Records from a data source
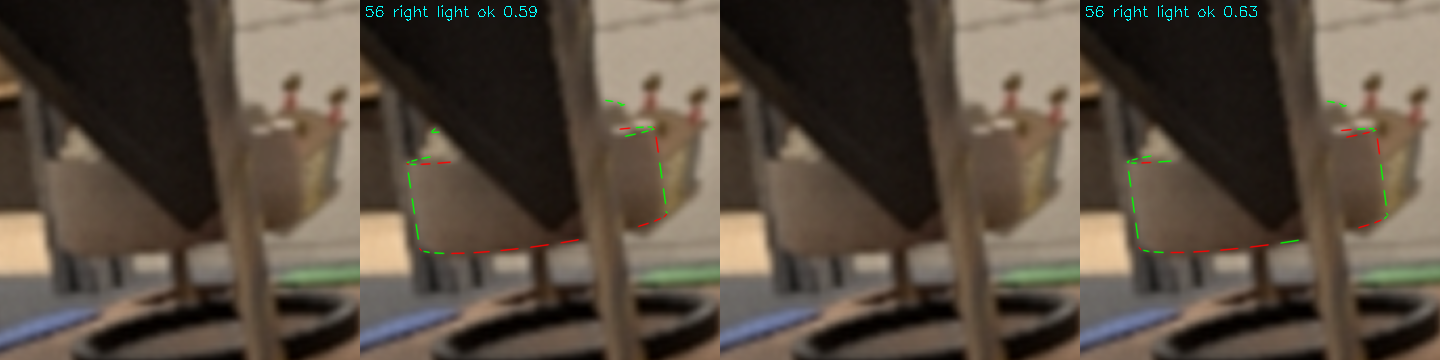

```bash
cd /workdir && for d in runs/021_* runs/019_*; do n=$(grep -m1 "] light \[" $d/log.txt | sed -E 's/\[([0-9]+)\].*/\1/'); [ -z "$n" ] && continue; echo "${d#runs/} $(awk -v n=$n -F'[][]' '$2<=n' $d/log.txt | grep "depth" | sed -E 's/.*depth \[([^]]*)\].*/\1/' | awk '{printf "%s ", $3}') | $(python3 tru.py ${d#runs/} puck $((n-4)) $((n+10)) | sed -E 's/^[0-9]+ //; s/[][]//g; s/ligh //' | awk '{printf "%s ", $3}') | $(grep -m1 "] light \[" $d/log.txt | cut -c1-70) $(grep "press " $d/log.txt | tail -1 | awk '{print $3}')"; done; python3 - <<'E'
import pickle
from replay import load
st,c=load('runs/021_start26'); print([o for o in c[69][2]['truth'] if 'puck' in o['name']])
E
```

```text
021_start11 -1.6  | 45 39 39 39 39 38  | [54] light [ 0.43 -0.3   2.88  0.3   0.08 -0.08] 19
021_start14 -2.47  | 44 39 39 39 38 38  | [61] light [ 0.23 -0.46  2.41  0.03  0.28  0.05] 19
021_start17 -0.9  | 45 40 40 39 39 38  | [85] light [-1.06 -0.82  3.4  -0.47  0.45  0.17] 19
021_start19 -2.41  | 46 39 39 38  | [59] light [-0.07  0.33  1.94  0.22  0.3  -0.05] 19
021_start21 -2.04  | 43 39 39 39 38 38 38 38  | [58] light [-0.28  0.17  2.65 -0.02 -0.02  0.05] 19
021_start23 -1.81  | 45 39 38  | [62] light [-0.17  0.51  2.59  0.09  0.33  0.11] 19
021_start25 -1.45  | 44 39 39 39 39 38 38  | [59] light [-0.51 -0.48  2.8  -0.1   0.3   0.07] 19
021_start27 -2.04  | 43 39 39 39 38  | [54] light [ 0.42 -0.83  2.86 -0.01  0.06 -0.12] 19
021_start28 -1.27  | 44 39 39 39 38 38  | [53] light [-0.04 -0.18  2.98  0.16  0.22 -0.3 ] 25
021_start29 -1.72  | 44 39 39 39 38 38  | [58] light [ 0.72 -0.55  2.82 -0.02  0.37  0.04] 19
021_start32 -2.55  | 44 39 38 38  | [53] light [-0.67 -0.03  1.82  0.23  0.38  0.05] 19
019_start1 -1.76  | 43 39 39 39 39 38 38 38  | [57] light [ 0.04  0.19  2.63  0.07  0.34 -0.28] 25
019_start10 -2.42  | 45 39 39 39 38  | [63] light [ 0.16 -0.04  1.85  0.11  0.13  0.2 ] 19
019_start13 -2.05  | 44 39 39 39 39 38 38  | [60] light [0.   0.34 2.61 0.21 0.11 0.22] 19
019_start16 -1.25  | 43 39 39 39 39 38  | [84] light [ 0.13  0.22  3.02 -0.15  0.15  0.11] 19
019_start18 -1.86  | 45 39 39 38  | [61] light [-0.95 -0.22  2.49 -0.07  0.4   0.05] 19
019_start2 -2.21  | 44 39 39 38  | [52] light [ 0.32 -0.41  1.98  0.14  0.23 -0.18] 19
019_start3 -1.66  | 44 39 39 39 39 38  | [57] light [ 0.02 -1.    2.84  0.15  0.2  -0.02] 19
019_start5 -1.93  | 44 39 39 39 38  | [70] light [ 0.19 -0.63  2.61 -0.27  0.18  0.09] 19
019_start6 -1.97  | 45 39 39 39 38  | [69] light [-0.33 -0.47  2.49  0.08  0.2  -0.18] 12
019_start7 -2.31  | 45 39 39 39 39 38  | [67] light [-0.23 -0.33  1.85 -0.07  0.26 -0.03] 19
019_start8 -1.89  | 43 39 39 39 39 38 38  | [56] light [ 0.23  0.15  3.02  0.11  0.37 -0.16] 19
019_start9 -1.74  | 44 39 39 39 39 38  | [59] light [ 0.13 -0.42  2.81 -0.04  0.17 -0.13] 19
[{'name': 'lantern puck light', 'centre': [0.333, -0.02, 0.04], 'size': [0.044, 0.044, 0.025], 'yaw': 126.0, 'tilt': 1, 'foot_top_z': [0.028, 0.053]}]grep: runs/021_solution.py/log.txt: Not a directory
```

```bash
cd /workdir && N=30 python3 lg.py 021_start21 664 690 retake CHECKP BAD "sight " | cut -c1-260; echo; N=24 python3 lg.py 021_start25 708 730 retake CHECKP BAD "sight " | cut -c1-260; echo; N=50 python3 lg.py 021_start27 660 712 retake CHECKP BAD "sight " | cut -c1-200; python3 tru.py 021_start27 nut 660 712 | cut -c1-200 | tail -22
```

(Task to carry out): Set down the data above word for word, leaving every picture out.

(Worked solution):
```bash
cd /workdir && for d in runs/021_* runs/019_*; do n=$(grep -m1 "] light \[" $d/log.txt | sed -E 's/\[([0-9]+)\].*/\1/'); [ -z "$n" ] && continue; echo "${d#runs/} $(awk -v n=$n -F'[][]' '$2<=n' $d/log.txt | grep "depth" | sed -E 's/.*depth \[([^]]*)\].*/\1/' | awk '{printf "%s ", $3}') | $(python3 tru.py ${d#runs/} puck $((n-4)) $((n+10)) | sed -E 's/^[0-9]+ //; s/[][]//g; s/ligh //' | awk '{printf "%s ", $3}') | $(grep -m1 "] light \[" $d/log.txt | cut -c1-70) $(grep "press " $d/log.txt | tail -1 | awk '{print $3}')"; done; python3 - <<'E'
import pickle
from replay import load
st,c=load('runs/021_start26'); print([o for o in c[69][2]['truth'] if 'puck' in o['name']])
E
```

```text
021_start11 -1.6  | 45 39 39 39 39 38  | [54] light [ 0.43 -0.3   2.88  0.3   0.08 -0.08] 19
021_start14 -2.47  | 44 39 39 39 38 38  | [61] light [ 0.23 -0.46  2.41  0.03  0.28  0.05] 19
021_start17 -0.9  | 45 40 40 39 39 38  | [85] light [-1.06 -0.82  3.4  -0.47  0.45  0.17] 19
021_start19 -2.41  | 46 39 39 38  | [59] light [-0.07  0.33  1.94  0.22  0.3  -0.05] 19
021_start21 -2.04  | 43 39 39 39 38 38 38 38  | [58] light [-0.28  0.17  2.65 -0.02 -0.02  0.05] 19
021_start23 -1.81  | 45 39 38  | [62] light [-0.17  0.51  2.59  0.09  0.33  0.11] 19
021_start25 -1.45  | 44 39 39 39 39 38 38  | [59] light [-0.51 -0.48  2.8  -0.1   0.3   0.07] 19
021_start27 -2.04  | 43 39 39 39 38  | [54] light [ 0.42 -0.83  2.86 -0.01  0.06 -0.12] 19
021_start28 -1.27  | 44 39 39 39 38 38  | [53] light [-0.04 -0.18  2.98  0.16  0.22 -0.3 ] 25
021_start29 -1.72  | 44 39 39 39 38 38  | [58] light [ 0.72 -0.55  2.82 -0.02  0.37  0.04] 19
021_start32 -2.55  | 44 39 38 38  | [53] light [-0.67 -0.03  1.82  0.23  0.38  0.05] 19
019_start1 -1.76  | 43 39 39 39 39 38 38 38  | [57] light [ 0.04  0.19  2.63  0.07  0.34 -0.28] 25
019_start10 -2.42  | 45 39 39 39 38  | [63] light [ 0.16 -0.04  1.85  0.11  0.13  0.2 ] 19
019_start13 -2.05  | 44 39 39 39 39 38 38  | [60] light [0.   0.34 2.61 0.21 0.11 0.22] 19
019_start16 -1.25  | 43 39 39 39 39 38  | [84] light [ 0.13  0.22  3.02 -0.15  0.15  0.11] 19
019_start18 -1.86  | 45 39 39 38  | [61] light [-0.95 -0.22  2.49 -0.07  0.4   0.05] 19
019_start2 -2.21  | 44 39 39 38  | [52] light [ 0.32 -0.41  1.98  0.14  0.23 -0.18] 19
019_start3 -1.66  | 44 39 39 39 39 38  | [57] light [ 0.02 -1.    2.84  0.15  0.2  -0.02] 19
019_start5 -1.93  | 44 39 39 39 38  | [70] light [ 0.19 -0.63  2.61 -0.27  0.18  0.09] 19
019_start6 -1.97  | 45 39 39 39 38  | [69] light [-0.33 -0.47  2.49  0.08  0.2  -0.18] 12
019_start7 -2.31  | 45 39 39 39 39 38  | [67] light [-0.23 -0.33  1.85 -0.07  0.26 -0.03] 19
019_start8 -1.89  | 43 39 39 39 39 38 38  | [56] light [ 0.23  0.15  3.02  0.11  0.37 -0.16] 19
019_start9 -1.74  | 44 39 39 39 39 38  | [59] light [ 0.13 -0.42  2.81 -0.04  0.17 -0.13] 19
[{'name': 'lantern puck light', 'centre': [0.333, -0.02, 0.04], 'size': [0.044, 0.044, 0.025], 'yaw': 126.0, 'tilt': 1, 'foot_top_z': [0.028, 0.053]}]grep: runs/021_solution.py/log.txt: Not a directory
```

```bash
cd /workdir && N=30 python3 lg.py 021_start21 664 690 retake CHECKP BAD "sight " | cut -c1-260; echo; N=24 python3 lg.py 021_start25 708 730 retake CHECKP BAD "sight " | cut -c1-260; echo; N=50 python3 lg.py 021_start27 660 712 retake CHECKP BAD "sight " | cut -c1-200; python3 tru.py 021_start27 nut 660 712 | cut -c1-200 | tail -22
```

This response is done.